= Zelman Symphony =

Community orchestra in Melbourne, Australia

The Zelman Memorial Symphony Orchestra (Zelman Symphony) is the longest-running community orchestra in Melbourne, Australia.

== History ==
Founded by the amateur players of the Melbourne Symphony Orchestra (MSO) in 1933, the orchestra remembers the contribution to Australian music of the former conductor and leader, Alberto Zelman (Junior). It has given at least three concerts each year since that time.

Herbert Davis was the founding conductor (1933–59). He was followed by Paul McDermott (1960–73), then Leon La Gruta (1974–77). Short-term guest conductors covered the next two years until Philip Carrington was appointed in 1980. He served as conductor of the orchestra from 1980 until 1999. Since 2000, the orchestra has worked under a number of conductors well known in Melbourne's amateur and professional music circles, including Philip Carrington, Phillip Green, Peter Handsworth, Gerald Keuneman, Janis Laurs, Rick Prakhoff, Tom Pugh, Joannes Roose and Mark Shiell. Mark Shiell was then appointed Principal Conductor & Artistic Director of the orchestra in 2010 and served in this capacity until 2017 when he left to focus once again on the flute. Rick Prakhoff commenced in the role in 2018.

There have been only six appointed concertmasters of the orchestra: Bertha Jorgensen (1933–45), Connie Ziebell (1946–82), Donald Hancock (1982–2001), Yik Ming Chim (2001–2004), Mary Johnston (2009–2014) and Susan Pierotti (2016– ).

Today the Zelman Memorial Symphony Orchestra comprises some 60 players in a full symphonic ensemble, performing classical, romantic and twentieth century symphonies and concertos with fine guest soloists. The orchestra performs four concerts a year in Melbourne, including the prestigious Piano Concerto Competition of the Boroondara Eisteddfod. In addition, the orchestra takes one or two concerts each year "on the road" to Victoria country locations that have included Daylesford, Drouin, Wendouree (Ballarat) and Yea.

==Events==

===80th anniversary===

The orchestra celebrated its 80th anniversary in 2013–2014 with two performances to capacity audiences of Mahler's epic Eighth Symphony - the "Symphony of a Thousand" - at the Melbourne Town Hall. In what was believed to be "a first" for an Australian community orchestra, the performances involved over 580 performers, including an augmented Zelman Symphony of some 125 players led by guest concertmaster Wilma Smith, concertmaster of the Melbourne Symphony Orchestra (MSO), and featuring many guest principal players from the MSO and other top orchestras and music institutions. David Macfarlane played the organ, a 370-voice choir was formed from nine community choirs, and an 80-voice children's choir involved students from Southern Voices and St Catherine’s School, Toorak.

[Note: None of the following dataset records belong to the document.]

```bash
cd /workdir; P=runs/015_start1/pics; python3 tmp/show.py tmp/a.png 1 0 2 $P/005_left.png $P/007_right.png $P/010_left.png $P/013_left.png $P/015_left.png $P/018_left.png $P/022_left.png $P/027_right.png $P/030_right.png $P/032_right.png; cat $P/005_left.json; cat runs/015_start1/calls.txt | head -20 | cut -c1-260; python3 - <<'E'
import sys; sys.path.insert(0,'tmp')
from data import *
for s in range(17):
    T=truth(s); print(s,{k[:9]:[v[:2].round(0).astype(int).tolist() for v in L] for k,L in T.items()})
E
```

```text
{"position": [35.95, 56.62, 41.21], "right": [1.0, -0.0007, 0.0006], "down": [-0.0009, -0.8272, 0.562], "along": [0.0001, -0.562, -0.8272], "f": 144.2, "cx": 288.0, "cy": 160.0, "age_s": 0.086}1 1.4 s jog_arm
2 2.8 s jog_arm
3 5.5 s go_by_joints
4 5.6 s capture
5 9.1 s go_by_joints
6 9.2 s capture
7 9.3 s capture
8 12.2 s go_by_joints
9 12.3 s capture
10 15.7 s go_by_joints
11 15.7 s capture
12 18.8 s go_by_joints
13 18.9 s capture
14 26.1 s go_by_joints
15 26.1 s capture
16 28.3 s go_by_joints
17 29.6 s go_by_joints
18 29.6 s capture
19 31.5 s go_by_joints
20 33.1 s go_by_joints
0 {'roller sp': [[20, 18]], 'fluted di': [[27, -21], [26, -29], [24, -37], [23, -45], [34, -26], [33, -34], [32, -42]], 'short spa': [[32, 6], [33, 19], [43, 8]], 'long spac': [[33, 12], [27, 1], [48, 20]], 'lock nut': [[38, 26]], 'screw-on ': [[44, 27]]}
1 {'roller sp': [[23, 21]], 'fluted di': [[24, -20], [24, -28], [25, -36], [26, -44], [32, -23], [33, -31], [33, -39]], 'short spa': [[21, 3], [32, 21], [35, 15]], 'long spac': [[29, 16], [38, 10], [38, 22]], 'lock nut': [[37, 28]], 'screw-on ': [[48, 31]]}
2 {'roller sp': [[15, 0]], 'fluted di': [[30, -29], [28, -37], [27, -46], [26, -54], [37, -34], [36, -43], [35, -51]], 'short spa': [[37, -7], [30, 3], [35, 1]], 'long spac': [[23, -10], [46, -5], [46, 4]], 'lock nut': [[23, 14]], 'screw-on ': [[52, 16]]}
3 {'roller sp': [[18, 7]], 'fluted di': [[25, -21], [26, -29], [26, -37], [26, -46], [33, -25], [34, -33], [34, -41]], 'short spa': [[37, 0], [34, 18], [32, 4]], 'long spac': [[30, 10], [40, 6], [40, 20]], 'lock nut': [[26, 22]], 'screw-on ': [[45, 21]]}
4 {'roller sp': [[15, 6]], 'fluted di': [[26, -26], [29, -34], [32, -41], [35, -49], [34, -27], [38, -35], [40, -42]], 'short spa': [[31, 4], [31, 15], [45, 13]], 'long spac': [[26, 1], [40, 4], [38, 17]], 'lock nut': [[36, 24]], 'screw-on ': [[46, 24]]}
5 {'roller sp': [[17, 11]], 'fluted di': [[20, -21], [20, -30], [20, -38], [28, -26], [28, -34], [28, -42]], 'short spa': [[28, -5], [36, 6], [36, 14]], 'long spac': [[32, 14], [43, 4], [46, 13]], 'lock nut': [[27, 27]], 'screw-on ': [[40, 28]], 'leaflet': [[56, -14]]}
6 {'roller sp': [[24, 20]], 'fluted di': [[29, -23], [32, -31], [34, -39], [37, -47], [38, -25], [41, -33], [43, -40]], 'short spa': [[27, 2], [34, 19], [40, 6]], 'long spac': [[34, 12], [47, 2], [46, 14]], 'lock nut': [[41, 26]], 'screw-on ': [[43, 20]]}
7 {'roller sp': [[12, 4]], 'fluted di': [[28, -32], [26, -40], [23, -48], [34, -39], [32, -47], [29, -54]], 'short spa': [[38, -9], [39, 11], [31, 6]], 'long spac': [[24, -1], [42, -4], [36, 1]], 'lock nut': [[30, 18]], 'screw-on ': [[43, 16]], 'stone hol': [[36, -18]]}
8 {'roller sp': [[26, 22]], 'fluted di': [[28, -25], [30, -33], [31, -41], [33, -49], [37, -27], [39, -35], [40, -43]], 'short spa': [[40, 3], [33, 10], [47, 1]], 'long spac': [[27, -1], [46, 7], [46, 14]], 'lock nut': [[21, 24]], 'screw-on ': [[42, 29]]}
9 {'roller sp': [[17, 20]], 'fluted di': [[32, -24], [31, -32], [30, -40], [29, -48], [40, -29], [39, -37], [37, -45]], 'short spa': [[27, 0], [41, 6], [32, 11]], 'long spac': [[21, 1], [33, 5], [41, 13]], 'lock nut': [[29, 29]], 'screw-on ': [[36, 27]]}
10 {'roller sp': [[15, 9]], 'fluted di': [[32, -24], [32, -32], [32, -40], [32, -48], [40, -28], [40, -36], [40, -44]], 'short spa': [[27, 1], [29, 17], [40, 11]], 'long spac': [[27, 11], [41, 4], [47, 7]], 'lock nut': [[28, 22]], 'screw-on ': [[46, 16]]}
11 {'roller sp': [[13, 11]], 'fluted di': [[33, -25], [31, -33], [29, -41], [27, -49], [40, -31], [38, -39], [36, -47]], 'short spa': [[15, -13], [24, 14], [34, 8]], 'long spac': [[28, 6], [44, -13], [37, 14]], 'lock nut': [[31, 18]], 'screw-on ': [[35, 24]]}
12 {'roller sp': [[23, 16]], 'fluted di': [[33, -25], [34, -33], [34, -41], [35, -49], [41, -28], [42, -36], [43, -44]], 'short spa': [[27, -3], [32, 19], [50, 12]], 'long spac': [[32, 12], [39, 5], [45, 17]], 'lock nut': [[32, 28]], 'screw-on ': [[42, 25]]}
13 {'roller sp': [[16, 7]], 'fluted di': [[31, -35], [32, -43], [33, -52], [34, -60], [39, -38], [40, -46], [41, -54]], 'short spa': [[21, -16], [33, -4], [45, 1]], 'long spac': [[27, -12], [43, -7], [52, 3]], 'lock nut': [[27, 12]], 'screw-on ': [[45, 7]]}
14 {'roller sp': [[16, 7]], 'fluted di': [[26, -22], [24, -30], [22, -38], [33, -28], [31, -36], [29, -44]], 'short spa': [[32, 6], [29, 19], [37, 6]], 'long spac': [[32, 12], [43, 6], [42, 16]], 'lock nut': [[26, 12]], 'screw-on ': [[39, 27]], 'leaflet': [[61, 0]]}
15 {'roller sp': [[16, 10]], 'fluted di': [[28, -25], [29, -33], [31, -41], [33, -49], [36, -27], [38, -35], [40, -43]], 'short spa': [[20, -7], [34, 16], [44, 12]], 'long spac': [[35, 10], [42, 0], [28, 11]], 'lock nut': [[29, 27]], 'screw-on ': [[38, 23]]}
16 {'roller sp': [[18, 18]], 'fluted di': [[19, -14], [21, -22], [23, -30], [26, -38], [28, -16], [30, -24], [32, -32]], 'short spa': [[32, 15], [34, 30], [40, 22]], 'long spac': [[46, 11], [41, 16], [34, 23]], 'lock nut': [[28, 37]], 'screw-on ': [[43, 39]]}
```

Soloists for the event were:
- Antoinette Halloran, Soprano 1, Magna Peccatrix
- Rosamund Illing, Soprano 2, Una poenitentium
- Nicole Car, Mater Gloriosa
- Karen vanSpall, Alto 1, Mulier Samaritana
- Liane Keegan, Alto 2, Maria Aegyptiaca
- Jason Wasley, Tenor, Doctor Marianus
- Andrew Jones, Baritone, Pater Ecstaticus
- Adrian Tamburini, Bass, Pater Profundu

The orchestra's celebrations concluded in grand style with a performance before an estimated 7,000 people at Melbourne's Sidney Myer Music Bowl on 22 February 2014. By invitation of the MSO, the Zelman Symphony performed a program of Russian favourites as a curtain raiser to the MSO's own performance later in the evening.

===No Friend But The Mountains===
No Friend But The Mountains: A Symphonic Song Cycle was based on the book No Friend But the Mountains, written by former Manus Island detention centre inmate Behrouz Boochani. The song cycle was created by composer Luke Styles and performed live on 21 March 2021 at the Sidney Myer Music Bowl by Adrian Tamburini, Zelman Symphony, and the Melbourne Bach Choir, conducted by Rick Prakhoff. The event, hosted by Australian Broadcasting Corporation journalist Rafael Epstein, was broadcast on ABC Television in June 2021 and made available on ABC iview.